A connected car when parked in the garage could remain in constant communication with a home Wi-Fi network attached to FiOS modem, automatically loading into your dashboard the most current maps and navigation destinations, new songs from your music library and the latest movies and TV shows from your video subscriptions. When that car leaves the garage LTE connectivity – either from an embedded chip or from you smartphone — takes over, but that link is only needed to connect calls, and provide real-time traffic updates or verify your content permissions. The bulk of the actual data traverses cheap Wi-Fi connections rather than expensive cellular airwaves. Smartphones and apps can then link to the car either directly through in-vehicle networks or remotely using telematics systems connected to the LTE network. Verizon’s cloud infrastructure (now owned by the wireline side of the house) could then manage all of the connections and intertwined devices, ensuring everything from last minute shopping to Dad’s expected arrival time home from work is synced across all of those apps, devices and networks.
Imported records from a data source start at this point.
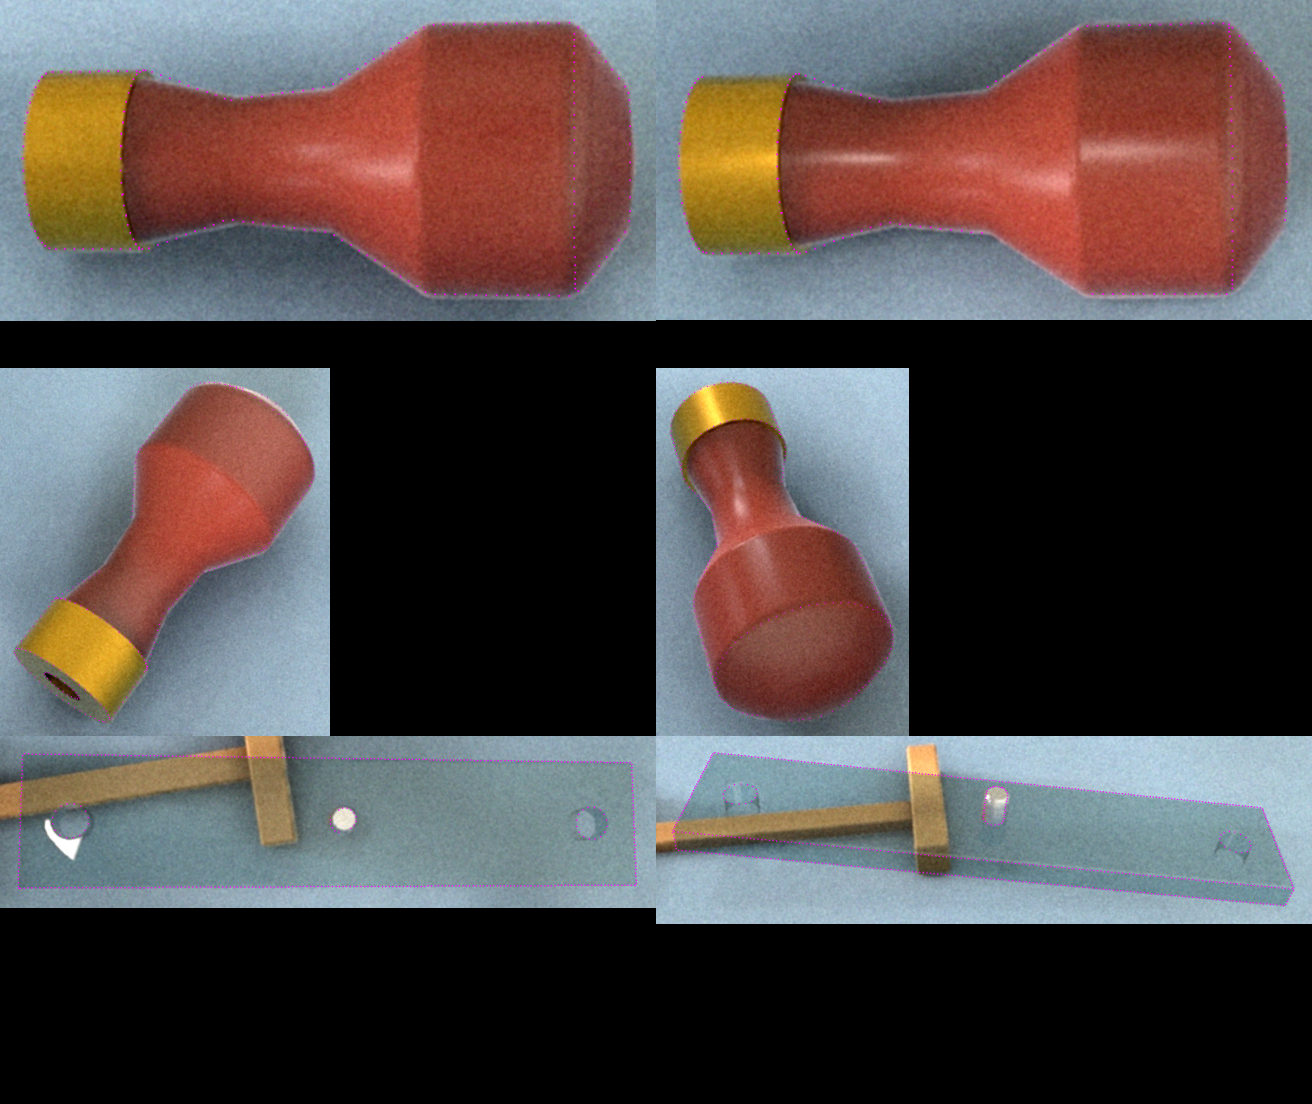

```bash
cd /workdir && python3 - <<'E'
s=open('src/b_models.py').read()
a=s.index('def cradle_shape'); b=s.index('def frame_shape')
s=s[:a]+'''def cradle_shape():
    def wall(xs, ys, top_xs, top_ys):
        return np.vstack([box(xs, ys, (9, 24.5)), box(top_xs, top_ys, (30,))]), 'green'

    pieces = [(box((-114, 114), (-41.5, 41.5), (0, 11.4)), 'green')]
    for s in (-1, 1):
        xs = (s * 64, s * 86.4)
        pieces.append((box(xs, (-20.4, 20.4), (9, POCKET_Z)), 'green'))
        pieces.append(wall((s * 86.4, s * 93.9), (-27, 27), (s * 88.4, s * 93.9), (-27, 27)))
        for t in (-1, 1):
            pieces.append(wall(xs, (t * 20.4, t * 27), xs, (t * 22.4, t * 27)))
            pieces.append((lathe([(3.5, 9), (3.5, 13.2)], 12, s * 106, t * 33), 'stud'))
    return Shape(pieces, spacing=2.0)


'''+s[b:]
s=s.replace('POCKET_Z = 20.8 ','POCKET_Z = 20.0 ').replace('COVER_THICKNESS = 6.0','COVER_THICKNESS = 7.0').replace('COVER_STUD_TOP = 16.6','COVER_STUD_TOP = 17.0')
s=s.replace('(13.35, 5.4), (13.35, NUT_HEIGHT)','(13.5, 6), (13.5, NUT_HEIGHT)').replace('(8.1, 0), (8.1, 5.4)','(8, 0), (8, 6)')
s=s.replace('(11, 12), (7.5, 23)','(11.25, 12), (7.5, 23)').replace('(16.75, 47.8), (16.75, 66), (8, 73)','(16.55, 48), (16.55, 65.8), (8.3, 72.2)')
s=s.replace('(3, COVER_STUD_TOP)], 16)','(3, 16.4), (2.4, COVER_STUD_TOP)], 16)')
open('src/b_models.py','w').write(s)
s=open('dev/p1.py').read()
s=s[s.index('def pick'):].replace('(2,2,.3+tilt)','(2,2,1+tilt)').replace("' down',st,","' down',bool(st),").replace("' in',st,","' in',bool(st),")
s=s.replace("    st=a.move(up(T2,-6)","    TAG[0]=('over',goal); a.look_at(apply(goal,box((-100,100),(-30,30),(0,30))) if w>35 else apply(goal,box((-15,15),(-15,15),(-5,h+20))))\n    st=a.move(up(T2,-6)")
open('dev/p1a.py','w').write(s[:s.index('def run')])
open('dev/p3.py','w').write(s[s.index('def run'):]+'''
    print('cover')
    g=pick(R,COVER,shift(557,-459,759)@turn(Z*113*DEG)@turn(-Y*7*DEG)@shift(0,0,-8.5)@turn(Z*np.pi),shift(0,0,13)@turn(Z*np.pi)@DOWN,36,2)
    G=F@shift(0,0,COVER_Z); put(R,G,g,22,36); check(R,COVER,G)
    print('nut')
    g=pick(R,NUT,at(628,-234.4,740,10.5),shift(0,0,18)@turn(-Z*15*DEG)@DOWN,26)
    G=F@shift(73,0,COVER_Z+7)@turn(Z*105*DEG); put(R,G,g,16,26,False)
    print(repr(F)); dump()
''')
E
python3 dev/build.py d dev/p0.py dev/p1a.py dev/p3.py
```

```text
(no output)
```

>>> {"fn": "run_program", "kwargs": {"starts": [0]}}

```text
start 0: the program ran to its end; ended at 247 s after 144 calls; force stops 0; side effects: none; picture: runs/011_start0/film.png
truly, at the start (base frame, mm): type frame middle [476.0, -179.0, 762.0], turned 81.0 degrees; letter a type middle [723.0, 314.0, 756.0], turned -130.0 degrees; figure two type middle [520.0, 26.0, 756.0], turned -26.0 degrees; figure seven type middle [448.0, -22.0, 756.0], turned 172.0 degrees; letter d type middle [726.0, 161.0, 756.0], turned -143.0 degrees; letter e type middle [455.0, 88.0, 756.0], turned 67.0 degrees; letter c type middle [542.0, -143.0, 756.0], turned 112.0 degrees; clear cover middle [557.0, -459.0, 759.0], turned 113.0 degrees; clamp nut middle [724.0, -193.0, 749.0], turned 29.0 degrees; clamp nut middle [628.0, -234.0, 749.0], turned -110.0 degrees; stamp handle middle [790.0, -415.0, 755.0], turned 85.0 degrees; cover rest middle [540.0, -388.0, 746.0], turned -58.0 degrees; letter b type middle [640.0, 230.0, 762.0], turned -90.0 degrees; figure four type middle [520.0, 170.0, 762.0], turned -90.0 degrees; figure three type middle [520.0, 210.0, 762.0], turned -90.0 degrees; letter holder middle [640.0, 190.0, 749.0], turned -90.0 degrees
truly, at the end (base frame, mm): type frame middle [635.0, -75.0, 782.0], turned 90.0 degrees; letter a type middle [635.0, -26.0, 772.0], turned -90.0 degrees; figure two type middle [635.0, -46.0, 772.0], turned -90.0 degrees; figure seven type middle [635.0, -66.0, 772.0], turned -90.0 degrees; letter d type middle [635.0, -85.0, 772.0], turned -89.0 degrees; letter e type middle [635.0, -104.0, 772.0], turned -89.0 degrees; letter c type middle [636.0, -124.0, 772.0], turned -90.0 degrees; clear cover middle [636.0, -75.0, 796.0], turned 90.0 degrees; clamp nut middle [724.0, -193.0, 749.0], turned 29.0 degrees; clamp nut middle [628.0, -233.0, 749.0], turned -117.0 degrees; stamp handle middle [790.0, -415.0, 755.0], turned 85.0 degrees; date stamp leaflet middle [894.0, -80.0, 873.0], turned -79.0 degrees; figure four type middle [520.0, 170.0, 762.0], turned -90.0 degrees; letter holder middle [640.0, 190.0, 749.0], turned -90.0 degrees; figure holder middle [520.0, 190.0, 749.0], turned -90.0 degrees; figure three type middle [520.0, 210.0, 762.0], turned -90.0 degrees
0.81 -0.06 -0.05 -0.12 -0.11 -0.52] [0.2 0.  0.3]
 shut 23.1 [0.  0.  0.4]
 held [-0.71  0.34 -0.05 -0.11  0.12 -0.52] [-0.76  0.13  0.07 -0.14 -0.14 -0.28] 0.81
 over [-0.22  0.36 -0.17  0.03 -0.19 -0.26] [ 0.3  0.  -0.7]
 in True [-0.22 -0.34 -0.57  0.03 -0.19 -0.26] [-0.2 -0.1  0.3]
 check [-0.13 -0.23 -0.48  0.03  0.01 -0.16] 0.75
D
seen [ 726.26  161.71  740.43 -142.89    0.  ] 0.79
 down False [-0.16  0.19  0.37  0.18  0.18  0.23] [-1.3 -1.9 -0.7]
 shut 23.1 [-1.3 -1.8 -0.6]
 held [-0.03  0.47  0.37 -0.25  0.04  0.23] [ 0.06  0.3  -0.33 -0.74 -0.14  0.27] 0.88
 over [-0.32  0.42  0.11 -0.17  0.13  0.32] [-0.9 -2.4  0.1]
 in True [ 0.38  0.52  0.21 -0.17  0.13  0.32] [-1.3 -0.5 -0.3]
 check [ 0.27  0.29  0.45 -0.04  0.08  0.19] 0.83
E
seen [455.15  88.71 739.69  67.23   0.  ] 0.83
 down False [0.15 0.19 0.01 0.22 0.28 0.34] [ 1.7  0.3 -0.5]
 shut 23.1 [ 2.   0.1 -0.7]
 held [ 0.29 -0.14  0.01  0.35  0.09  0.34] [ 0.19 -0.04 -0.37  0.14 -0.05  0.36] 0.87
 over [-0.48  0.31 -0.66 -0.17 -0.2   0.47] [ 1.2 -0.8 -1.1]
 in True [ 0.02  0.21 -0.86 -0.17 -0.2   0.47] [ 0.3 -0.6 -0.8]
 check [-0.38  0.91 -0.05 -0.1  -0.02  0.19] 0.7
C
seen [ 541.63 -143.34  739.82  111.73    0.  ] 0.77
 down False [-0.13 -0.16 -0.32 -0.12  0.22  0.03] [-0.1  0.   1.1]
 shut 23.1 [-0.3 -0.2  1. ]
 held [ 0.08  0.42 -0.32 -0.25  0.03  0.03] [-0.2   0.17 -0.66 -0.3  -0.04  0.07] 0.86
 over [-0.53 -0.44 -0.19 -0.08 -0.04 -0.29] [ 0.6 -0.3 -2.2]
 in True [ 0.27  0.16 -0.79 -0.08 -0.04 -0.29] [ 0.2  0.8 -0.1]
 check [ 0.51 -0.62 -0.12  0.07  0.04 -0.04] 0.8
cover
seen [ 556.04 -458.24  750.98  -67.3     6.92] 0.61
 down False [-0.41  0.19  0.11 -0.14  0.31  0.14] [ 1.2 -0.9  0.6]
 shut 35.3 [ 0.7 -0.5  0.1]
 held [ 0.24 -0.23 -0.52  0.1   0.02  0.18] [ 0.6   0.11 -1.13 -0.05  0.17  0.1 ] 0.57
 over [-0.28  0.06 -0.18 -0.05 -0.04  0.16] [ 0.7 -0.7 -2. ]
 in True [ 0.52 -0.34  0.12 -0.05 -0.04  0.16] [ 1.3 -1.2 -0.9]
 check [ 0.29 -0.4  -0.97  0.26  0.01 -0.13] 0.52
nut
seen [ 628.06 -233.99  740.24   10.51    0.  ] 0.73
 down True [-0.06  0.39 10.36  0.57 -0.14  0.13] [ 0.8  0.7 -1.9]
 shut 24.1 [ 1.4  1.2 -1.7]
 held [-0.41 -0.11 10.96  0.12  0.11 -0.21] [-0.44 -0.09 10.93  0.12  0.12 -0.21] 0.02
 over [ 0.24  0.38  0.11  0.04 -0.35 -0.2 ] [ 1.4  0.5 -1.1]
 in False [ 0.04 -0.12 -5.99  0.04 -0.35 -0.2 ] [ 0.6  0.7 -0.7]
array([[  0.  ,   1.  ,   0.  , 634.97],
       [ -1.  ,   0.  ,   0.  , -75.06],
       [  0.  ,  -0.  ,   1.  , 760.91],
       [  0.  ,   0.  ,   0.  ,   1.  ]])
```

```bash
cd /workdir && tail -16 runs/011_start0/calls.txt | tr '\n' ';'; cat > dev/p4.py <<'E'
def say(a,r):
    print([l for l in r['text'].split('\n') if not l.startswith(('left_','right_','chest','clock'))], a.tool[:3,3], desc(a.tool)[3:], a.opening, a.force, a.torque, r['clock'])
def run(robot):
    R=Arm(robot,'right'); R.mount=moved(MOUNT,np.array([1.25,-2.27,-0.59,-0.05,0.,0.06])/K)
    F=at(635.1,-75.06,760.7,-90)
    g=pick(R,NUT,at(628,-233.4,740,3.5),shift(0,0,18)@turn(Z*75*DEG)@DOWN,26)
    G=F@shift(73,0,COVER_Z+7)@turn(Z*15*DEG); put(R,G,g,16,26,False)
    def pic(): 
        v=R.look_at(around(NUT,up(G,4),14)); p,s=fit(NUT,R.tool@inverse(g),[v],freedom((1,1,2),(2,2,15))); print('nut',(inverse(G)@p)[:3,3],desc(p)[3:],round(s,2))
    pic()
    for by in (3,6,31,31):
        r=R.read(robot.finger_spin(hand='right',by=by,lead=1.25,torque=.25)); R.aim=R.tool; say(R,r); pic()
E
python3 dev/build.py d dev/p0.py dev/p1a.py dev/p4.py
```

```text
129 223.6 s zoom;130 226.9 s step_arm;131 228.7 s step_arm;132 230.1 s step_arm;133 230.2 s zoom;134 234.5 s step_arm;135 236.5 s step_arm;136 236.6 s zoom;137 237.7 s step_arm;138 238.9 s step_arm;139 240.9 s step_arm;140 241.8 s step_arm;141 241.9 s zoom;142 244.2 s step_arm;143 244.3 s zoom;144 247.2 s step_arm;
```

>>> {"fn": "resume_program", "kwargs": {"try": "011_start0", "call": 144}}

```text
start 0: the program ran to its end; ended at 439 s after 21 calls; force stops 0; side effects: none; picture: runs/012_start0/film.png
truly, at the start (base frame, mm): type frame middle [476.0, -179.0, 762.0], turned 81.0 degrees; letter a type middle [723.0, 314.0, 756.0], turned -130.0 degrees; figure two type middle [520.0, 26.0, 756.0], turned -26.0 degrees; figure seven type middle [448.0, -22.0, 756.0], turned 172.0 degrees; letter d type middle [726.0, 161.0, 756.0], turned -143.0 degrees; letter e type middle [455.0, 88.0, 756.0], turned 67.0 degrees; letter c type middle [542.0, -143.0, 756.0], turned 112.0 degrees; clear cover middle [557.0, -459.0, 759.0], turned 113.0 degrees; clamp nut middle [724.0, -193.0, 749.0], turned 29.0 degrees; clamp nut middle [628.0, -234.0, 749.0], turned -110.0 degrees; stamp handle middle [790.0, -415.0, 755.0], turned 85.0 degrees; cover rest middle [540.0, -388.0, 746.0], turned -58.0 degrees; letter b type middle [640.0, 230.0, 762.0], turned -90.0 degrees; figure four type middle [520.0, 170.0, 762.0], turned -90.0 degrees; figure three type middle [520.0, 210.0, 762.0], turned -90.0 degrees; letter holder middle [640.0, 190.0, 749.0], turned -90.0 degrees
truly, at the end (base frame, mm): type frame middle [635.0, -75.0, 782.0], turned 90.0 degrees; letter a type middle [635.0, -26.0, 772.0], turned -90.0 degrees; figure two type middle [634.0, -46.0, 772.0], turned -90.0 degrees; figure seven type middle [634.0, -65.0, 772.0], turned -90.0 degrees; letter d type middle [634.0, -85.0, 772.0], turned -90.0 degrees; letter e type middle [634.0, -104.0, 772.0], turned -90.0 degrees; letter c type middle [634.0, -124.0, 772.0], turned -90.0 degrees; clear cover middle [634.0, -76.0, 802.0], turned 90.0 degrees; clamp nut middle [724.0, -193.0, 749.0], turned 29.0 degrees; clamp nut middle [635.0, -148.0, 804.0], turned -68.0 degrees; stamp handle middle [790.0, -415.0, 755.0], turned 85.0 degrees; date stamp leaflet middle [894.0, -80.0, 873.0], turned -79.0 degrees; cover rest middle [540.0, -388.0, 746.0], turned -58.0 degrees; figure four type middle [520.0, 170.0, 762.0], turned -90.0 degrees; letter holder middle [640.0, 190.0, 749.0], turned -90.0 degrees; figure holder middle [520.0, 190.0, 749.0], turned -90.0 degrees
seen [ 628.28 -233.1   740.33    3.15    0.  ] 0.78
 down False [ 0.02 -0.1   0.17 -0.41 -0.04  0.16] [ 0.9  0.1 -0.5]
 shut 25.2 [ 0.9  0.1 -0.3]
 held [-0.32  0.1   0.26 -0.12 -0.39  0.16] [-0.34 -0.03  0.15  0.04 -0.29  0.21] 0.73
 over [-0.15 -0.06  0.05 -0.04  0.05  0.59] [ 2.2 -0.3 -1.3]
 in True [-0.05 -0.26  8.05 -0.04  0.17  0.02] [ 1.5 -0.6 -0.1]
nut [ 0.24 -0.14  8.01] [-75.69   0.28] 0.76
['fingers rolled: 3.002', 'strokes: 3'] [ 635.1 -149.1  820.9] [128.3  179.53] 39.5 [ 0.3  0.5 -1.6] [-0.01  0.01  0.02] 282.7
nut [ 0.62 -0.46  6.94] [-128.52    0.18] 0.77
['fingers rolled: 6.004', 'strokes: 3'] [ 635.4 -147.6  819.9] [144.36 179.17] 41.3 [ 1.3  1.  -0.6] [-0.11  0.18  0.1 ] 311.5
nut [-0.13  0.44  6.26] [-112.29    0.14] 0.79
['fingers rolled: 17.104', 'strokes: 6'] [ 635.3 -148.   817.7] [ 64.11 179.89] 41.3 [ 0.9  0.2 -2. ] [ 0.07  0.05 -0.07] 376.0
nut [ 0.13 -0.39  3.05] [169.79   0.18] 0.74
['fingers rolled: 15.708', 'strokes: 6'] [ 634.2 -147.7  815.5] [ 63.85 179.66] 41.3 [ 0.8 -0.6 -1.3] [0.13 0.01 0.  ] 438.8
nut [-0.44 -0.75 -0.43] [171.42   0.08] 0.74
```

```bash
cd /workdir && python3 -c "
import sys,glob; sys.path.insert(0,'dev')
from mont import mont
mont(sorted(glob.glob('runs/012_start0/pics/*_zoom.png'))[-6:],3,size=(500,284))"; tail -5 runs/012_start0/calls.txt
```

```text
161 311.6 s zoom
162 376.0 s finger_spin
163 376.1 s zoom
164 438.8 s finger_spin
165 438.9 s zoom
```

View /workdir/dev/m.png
How do we get there? Well, consumers are gonna have to dig deeper into more than just their wallets. Consumers and businesses will have to place a lot more trust (and money) into Verizon’s hands than they’re accustomed to today. And there’s going to have to be cooperation between device makers and Internet of things players.

The next step in realizing Verizon’s vision, whatever it is, is gaining regulatory approval for the deal. Antitrust regulators and the Federal Communications Commission will review the deal, but, observers say, that shouldn’t be a problem. "The deal should sail through," said Jeffrey Silva, a telecommunications industry analyst for Medley Global Advisors. He noted that unlike the purchase of Sprint by Japanese firm Softbank, the Verizon-Vodafone deal will result in less foreign ownership of the telecommunications industry. Silva predicted that some groups could try to use the regulatory review of the Verizon deal to push their own policy goals. "Any time there's a big transaction, there's enough attention to it that you could see entities come out of the woodwork to try to leverage their agendas," he said. "Typically, it's more for the exposure or the [public relations] effect."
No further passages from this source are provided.